Using AI for data-driven farming of the future

Farming is the next industry set to undergo rapid digital transformation, with a report by MarketsandMarkets predicting that by 2026, the AI in agriculture market will grow at a compound annual growth rate (CAGR) of 25.5%. Increasing numbers of agriculture businesses are planning to evolve from human-reliant farming into autonomous farm management systems to super-charge their crop cycles.

 

Fuelled by proven new digital technologies – such as AI, ML, and cloud computing – and growing agribusiness-tech partnerships, the potential for AI to deliver for modern farming needs is huge.

 

Embracing tech-powered farming

The varying speeds of crop delivery – for farming without and with tech support – is incomparable.
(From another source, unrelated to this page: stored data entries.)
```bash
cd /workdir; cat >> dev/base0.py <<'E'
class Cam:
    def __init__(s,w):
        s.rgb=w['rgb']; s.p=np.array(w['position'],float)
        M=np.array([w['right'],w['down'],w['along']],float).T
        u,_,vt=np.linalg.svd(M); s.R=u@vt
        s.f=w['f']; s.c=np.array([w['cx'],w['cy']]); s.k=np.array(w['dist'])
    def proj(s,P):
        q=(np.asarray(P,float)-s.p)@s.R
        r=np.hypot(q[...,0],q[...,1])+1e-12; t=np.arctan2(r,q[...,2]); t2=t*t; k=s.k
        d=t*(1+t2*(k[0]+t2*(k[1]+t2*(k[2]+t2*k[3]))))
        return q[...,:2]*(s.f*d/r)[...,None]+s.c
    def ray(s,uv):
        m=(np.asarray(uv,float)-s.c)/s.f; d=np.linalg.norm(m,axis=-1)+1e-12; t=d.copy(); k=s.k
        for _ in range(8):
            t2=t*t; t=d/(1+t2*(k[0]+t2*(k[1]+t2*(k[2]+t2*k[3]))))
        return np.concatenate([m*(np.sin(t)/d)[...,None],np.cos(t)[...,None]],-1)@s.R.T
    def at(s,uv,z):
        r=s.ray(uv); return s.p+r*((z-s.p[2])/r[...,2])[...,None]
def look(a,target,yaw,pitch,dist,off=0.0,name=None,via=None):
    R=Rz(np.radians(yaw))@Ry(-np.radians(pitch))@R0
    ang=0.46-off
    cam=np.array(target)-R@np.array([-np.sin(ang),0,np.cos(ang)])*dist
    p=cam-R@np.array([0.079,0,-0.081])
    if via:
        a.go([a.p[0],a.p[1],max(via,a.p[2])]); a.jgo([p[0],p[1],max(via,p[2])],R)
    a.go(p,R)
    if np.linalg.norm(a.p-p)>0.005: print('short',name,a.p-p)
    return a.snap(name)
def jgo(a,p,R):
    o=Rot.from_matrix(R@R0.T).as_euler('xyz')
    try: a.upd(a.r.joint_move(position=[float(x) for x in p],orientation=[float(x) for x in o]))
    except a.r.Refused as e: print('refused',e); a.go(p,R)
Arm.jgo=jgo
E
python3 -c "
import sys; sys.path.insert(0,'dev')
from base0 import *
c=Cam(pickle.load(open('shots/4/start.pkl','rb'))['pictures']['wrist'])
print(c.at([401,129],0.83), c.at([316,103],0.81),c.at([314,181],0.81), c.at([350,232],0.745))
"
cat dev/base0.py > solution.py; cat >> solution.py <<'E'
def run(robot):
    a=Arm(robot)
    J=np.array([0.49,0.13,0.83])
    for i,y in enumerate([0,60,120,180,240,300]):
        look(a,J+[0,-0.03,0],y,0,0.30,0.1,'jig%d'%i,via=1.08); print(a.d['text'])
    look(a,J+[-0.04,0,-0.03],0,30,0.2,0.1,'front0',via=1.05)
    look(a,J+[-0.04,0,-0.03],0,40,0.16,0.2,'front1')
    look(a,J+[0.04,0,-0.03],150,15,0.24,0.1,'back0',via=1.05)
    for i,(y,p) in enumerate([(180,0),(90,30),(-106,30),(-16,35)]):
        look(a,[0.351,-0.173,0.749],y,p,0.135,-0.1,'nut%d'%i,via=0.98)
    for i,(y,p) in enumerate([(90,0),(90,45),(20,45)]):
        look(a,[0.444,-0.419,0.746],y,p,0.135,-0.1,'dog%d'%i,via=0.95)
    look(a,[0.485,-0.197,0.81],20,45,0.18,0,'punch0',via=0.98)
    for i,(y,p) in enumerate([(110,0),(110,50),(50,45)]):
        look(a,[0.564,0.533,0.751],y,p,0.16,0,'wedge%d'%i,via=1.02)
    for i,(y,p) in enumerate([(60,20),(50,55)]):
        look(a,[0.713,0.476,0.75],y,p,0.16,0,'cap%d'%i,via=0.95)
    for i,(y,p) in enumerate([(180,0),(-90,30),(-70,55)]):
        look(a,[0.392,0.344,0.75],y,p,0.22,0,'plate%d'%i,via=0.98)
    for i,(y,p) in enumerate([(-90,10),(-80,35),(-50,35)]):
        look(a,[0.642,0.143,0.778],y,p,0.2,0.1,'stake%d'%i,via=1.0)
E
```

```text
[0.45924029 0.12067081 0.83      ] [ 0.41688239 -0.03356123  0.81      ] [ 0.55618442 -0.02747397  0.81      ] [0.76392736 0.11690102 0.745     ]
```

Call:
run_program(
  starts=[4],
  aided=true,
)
A normal UK-based wheat crop cycle might take around six to ten months in fields or four to six in a greenhouse. But with smart technology-powered “speed breeding”, this is reduced to a mere two to three months.

 

The potential has sent agribusiness leaders scrambling for advice on automation to save time, money, and resources in automating their farming processes and accelerate crop cycles – to do more with less. It’s important to know the best approach to implement a custom smart farming system which can harness the right data to provide actionable insight for intelligent business decisions.

 

Proven success of data-driven ‘speed breeding’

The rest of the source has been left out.